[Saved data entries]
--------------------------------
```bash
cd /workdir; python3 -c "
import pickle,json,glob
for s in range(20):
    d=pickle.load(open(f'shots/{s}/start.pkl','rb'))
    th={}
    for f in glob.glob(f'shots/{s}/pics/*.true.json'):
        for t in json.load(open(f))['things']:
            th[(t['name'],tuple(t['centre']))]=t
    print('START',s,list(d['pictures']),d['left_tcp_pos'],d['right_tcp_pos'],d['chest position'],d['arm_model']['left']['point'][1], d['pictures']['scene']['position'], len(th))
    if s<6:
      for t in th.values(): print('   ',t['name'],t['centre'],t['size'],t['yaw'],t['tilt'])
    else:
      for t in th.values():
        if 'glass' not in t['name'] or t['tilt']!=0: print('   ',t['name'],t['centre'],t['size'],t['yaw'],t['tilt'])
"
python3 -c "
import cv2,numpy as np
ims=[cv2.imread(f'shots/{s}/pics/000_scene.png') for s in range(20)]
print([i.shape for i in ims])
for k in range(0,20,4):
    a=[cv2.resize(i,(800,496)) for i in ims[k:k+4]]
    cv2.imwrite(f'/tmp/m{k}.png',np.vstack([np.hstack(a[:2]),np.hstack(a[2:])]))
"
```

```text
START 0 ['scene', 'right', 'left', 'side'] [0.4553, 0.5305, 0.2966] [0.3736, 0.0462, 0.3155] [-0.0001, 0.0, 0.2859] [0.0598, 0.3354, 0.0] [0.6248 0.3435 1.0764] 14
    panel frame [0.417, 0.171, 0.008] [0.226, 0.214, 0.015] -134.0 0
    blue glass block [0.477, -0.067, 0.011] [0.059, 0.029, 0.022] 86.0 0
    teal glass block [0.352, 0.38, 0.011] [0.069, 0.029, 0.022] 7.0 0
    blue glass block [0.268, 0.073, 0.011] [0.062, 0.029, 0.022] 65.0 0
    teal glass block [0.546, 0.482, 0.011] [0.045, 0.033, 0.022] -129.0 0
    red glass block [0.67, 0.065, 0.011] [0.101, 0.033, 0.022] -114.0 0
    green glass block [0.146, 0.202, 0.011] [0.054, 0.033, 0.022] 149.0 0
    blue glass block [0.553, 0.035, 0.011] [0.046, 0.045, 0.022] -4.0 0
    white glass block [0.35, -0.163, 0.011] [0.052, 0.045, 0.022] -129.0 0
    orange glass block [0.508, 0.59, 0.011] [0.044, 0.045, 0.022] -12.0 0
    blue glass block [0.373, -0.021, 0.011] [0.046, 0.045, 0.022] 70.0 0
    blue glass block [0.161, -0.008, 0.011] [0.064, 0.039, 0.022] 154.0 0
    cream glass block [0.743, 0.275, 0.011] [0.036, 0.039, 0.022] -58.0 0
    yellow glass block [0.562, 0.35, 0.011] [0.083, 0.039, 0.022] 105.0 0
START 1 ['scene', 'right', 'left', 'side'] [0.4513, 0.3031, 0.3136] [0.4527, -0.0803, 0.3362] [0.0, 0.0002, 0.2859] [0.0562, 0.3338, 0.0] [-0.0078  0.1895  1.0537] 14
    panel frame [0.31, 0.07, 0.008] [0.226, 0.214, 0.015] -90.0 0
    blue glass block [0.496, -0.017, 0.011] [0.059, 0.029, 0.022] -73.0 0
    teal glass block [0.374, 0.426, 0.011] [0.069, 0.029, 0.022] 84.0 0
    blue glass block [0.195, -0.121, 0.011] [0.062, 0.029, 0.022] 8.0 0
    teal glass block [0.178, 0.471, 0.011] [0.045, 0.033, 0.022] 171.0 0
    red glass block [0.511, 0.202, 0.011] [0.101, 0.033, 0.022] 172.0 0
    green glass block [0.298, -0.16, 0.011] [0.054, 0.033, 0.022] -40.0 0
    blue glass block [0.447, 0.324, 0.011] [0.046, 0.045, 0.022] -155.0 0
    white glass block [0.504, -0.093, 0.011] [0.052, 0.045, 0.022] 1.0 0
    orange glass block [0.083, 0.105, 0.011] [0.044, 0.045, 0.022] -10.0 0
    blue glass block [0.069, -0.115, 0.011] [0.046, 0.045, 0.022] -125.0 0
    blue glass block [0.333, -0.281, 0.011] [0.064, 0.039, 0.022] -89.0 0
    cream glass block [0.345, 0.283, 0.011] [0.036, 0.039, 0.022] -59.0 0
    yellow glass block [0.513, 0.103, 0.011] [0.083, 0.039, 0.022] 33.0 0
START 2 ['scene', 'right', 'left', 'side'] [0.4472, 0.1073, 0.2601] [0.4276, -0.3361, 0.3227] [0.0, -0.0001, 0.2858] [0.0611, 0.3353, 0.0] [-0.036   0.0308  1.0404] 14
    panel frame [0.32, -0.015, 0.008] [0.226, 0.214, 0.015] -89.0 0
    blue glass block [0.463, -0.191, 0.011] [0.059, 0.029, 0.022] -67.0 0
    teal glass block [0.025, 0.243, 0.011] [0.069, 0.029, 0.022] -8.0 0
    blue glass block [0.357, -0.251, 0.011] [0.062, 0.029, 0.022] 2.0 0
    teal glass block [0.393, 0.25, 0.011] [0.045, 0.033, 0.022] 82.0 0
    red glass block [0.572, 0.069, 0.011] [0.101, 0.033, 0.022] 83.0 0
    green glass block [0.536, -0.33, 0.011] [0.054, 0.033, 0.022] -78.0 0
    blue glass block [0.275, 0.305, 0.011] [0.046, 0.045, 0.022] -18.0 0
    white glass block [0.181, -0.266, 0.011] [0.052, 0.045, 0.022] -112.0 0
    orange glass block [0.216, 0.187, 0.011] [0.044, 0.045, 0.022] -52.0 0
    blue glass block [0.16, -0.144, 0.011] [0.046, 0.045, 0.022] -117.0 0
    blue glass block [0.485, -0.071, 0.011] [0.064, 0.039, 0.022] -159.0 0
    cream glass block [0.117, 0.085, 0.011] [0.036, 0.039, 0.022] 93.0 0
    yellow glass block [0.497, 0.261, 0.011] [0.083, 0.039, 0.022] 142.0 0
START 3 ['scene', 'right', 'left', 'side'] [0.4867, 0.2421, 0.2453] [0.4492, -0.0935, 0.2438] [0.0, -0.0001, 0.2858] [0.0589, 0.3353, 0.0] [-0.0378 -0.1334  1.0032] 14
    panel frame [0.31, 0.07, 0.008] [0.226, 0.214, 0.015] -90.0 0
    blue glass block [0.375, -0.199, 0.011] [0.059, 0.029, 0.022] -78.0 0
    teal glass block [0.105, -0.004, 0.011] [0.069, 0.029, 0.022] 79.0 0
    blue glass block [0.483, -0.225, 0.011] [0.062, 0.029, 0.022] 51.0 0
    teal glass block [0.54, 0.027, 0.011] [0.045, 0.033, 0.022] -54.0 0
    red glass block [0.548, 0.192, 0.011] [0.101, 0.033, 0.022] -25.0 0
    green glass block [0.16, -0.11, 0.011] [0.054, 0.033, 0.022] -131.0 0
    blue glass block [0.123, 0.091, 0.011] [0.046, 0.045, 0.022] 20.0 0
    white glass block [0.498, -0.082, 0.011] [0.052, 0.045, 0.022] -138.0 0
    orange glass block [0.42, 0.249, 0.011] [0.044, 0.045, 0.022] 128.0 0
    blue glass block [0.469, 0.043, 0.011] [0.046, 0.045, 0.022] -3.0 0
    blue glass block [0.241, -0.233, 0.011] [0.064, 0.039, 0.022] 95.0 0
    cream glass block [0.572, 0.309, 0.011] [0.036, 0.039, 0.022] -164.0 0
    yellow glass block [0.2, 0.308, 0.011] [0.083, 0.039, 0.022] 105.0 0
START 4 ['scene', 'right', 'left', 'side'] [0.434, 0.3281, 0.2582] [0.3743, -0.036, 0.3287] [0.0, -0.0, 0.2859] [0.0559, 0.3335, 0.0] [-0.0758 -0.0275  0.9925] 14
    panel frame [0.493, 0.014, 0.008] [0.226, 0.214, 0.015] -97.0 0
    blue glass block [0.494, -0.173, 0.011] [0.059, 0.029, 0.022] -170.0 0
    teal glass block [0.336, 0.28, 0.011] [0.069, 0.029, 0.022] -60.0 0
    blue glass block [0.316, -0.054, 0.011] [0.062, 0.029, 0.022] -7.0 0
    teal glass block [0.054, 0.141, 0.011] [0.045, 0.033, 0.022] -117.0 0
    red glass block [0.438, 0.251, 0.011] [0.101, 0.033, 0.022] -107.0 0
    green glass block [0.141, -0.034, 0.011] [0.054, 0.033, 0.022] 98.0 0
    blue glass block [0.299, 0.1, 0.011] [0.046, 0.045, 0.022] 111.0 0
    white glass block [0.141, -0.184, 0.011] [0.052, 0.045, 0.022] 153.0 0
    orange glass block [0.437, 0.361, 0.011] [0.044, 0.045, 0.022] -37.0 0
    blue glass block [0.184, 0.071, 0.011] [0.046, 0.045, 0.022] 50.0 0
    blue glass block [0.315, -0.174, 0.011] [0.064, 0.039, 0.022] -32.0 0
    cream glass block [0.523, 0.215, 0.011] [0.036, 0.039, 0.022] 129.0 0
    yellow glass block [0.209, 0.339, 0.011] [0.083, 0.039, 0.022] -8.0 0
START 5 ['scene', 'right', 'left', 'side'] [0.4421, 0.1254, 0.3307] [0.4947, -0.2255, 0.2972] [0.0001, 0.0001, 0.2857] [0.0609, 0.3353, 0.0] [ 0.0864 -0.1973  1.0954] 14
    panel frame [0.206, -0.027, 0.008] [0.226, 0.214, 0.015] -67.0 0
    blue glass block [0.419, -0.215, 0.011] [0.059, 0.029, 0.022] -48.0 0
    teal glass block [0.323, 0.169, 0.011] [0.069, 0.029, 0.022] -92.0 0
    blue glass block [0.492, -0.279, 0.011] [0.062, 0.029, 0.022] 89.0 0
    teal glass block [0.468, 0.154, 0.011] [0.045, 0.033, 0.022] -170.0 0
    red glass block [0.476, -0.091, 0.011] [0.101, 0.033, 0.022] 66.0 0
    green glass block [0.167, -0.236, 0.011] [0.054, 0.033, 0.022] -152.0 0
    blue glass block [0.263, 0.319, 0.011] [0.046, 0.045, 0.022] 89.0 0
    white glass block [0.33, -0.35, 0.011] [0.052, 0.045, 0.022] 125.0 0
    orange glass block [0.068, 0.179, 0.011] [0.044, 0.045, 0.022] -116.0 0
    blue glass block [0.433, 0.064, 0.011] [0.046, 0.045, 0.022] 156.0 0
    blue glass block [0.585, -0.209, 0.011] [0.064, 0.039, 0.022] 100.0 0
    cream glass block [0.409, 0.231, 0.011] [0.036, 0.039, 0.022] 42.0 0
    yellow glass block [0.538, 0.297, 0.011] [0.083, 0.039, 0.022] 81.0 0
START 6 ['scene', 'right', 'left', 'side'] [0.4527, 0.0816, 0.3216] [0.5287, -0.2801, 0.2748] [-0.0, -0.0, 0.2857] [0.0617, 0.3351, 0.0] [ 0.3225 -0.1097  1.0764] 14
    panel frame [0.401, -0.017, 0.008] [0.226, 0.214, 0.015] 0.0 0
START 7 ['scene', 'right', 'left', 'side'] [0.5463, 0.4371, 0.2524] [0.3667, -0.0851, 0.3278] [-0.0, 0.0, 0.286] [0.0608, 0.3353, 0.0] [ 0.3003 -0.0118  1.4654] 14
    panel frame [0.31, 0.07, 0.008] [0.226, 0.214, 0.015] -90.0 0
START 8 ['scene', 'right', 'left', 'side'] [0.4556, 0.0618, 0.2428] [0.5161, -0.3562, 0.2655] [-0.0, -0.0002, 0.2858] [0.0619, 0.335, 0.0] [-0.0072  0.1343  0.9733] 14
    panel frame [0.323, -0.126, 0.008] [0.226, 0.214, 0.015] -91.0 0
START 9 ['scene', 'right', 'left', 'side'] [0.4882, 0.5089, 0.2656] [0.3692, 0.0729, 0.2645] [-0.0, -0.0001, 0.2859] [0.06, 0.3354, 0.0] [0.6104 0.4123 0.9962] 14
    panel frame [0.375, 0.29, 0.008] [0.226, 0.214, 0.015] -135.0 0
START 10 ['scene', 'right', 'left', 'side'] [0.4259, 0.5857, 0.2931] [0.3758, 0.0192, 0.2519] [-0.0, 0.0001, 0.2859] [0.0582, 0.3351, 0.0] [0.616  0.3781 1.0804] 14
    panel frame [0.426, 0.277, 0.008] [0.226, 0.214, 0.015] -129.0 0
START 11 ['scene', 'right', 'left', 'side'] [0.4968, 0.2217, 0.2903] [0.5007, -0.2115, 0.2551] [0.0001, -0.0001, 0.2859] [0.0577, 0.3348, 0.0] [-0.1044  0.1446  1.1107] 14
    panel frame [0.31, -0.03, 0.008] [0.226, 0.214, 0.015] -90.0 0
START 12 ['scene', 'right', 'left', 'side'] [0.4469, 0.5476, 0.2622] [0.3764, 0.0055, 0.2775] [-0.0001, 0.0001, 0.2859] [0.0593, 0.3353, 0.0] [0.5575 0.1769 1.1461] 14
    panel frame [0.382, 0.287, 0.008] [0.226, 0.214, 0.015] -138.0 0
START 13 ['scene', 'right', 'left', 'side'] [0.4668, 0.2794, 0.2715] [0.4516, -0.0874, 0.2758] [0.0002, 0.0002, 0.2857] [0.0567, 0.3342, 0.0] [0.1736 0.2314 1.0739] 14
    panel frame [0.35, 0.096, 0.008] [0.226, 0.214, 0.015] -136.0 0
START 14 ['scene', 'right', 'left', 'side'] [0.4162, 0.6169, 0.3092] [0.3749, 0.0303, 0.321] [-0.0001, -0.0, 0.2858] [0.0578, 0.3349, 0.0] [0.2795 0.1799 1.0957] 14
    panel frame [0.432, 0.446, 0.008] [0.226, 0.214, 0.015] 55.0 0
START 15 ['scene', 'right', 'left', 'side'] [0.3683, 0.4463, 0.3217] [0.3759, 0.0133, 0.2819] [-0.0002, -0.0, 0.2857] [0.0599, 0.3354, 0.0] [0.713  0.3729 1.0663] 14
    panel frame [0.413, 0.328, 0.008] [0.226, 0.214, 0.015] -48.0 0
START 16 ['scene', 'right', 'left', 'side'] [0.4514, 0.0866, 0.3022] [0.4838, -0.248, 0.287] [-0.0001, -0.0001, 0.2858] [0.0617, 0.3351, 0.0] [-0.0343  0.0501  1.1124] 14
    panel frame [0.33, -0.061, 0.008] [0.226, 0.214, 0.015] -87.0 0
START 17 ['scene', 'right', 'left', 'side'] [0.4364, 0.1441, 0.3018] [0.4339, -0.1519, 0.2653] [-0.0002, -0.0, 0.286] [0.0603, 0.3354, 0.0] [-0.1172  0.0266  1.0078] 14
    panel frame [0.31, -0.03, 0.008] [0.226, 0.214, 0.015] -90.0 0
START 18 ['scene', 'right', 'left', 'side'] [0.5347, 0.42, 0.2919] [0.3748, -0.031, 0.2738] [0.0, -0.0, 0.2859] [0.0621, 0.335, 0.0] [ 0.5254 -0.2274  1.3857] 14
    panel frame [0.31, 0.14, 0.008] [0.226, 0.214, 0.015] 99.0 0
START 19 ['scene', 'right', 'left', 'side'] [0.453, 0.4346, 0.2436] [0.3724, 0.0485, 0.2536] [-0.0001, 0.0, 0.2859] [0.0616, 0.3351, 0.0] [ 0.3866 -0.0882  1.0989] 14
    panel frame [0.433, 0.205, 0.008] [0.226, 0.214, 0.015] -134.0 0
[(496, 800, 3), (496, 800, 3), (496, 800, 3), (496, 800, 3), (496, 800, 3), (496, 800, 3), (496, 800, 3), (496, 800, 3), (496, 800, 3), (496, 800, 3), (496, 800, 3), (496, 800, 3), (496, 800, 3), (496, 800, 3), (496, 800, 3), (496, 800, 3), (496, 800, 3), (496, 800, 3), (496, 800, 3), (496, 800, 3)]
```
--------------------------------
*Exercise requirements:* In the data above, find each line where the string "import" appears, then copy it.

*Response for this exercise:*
import pickle,json,glob
import cv2,numpy as np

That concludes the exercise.